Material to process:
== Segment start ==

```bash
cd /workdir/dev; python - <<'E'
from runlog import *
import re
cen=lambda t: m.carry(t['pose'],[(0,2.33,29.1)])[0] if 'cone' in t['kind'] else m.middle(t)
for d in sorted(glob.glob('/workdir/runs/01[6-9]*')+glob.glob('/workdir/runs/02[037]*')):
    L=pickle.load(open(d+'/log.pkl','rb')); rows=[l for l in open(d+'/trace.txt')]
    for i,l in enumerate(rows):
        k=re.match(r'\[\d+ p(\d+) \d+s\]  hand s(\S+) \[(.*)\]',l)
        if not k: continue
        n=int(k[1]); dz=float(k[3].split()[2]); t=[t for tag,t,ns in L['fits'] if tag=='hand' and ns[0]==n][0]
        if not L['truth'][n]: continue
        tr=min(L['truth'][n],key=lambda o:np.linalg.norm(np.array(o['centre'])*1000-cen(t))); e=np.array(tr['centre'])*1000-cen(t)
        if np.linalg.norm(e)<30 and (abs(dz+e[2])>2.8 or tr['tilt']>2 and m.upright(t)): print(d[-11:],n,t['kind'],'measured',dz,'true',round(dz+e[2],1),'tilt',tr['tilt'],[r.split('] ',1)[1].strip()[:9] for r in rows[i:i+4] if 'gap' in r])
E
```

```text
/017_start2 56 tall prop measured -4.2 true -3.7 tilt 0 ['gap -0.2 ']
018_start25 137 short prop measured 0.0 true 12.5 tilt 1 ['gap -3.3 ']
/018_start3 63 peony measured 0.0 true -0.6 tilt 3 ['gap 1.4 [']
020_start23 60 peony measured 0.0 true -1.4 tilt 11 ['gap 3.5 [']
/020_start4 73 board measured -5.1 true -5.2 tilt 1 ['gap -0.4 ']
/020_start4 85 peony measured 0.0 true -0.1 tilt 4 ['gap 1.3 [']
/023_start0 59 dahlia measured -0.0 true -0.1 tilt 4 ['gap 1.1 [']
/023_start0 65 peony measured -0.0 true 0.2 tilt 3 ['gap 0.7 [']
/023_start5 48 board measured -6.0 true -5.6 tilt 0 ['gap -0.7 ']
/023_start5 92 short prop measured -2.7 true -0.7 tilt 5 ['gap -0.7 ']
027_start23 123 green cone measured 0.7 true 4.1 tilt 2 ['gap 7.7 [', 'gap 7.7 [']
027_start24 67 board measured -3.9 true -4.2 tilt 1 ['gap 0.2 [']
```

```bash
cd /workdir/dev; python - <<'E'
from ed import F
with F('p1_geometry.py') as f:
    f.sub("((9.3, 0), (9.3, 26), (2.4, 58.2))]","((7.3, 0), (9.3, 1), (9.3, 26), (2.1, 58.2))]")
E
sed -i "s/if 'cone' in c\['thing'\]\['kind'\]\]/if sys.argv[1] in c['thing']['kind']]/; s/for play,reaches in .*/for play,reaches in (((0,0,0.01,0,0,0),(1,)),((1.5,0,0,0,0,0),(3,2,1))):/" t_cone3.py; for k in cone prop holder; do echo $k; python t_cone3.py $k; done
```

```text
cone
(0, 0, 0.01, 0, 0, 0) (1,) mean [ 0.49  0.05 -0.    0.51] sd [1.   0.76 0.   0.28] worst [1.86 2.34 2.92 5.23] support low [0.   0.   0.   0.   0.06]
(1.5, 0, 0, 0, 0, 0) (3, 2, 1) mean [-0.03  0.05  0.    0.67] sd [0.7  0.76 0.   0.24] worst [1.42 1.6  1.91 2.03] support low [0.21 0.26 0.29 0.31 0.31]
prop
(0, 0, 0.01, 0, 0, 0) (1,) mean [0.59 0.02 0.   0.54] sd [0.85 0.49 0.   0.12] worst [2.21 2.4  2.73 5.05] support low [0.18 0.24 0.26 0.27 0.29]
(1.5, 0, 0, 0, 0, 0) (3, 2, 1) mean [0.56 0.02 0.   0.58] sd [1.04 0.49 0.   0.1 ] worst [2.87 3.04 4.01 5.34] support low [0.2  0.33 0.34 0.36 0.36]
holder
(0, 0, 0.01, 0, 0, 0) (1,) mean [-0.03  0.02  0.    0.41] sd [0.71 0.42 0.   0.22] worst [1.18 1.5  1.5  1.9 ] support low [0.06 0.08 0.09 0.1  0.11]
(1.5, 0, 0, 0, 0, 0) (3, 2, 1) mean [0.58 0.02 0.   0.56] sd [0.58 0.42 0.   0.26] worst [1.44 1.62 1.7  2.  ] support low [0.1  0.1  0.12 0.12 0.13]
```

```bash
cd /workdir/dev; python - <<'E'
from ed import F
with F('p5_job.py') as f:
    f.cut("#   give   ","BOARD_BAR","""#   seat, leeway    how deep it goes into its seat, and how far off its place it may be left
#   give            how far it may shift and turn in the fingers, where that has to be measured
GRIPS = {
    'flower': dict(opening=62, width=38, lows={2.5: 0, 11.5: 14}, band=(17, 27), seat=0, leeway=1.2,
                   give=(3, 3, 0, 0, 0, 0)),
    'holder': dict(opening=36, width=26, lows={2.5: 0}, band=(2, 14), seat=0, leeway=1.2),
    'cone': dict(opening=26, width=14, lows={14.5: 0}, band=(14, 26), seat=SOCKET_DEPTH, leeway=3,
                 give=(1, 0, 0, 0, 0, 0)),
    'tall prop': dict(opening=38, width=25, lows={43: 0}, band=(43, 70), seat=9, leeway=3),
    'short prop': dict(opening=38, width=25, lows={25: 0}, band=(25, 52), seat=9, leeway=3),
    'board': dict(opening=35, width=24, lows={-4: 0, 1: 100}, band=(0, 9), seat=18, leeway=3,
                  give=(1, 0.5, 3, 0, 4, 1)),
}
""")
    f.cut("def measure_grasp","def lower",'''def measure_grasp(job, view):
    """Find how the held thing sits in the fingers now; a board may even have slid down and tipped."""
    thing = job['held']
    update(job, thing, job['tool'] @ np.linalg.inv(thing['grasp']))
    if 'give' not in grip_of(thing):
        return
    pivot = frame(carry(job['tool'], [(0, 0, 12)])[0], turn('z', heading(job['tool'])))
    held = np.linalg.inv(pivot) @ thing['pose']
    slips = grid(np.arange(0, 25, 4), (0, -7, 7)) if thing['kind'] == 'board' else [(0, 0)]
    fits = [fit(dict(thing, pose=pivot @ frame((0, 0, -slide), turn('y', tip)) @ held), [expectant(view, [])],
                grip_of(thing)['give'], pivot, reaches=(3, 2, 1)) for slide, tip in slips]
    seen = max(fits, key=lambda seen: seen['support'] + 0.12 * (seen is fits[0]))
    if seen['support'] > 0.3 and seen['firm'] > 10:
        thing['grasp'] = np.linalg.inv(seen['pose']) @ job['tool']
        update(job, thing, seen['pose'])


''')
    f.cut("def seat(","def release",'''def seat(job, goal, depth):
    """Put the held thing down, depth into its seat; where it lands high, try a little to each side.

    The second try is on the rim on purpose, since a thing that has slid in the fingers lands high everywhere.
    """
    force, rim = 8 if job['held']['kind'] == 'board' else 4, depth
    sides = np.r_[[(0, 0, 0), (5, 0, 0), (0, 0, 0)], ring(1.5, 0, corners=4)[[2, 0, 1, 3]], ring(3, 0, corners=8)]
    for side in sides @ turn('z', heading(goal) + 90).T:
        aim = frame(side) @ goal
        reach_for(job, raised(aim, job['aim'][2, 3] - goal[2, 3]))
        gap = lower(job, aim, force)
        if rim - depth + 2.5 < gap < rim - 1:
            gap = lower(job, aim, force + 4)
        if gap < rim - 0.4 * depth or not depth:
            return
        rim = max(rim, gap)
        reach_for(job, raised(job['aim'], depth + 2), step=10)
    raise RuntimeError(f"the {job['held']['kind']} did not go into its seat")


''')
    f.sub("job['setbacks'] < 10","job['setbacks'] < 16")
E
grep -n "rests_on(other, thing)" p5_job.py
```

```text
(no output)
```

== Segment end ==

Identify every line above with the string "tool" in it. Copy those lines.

    update(job, thing, job['tool'] @ np.linalg.inv(thing['grasp']))
    pivot = frame(carry(job['tool'], [(0, 0, 12)])[0], turn('z', heading(job['tool'])))
        thing['grasp'] = np.linalg.inv(seen['pose']) @ job['tool']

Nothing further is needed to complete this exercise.